Porém, sente-se falta dos outros músicos que acompanharam inúmeros artistas como Xandy, Márcio Vitor e Netinho, por exemplo. Os músicos que conseguem ficar várias e várias horas em cima de um trio elétrico, tocando quase que sem parar, embaixo de sol, pouco espaço tiveram neste documentário. Claro que em uma história ricamente realizada por uma multidão de artistas acaba se precisando priorizar alguns em detrimentos de outros. Pode ser por isso que os músicos das bandas não tiveram espaço, mas mesmo algumas estrelas do gênero musical não receberam o espaço que merecem ao longo do documentário. Uma delas, por exemplo, é Margareth Menezes.

Como um documentário que se preze, este é recheado de imagens pessoais, desde fotos até filmes em películas de apresentações de blocos e trios elétricos durante os carnavais de Salvador. Sons de gravações originais são mostrados e deixam claro como mesmo sendo de forma muito simples, os artistas puderam ter seu trabalho levado às multidões. Imagens de filmes pessoais, de entrevistas, de antigos carnavais, de apresentações e de matérias veiculadas nas televisões baianas. Fotografias também pessoais, de divulgação de trabalho, de capas de LPs e entre outras são exibidas por meio da montagem de Denis Ferreira.
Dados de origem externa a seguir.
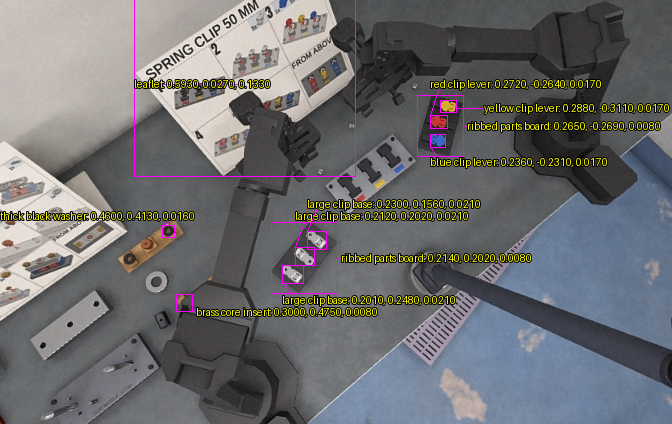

Quando se cita um disco, a capa é revelada; cenas de primeiras apresentações de artistas como Daniela Mercury e do grupo afro Olodum são postos na tela para que o espectador possa conhecer e identificar quem e do que se está falando. Esta forma até deixa Axé – Canto do Povo de Um Lugar um pouco didático demais, mas nada que comprometa o longa.

A história do Axé Music é tão rica de personalidades e de histórias que se precisará visitar várias vezes este tema para poder, um dia, quem sabe, se ter a dimensão certa desse fenômeno musical genuinamente brasileiro.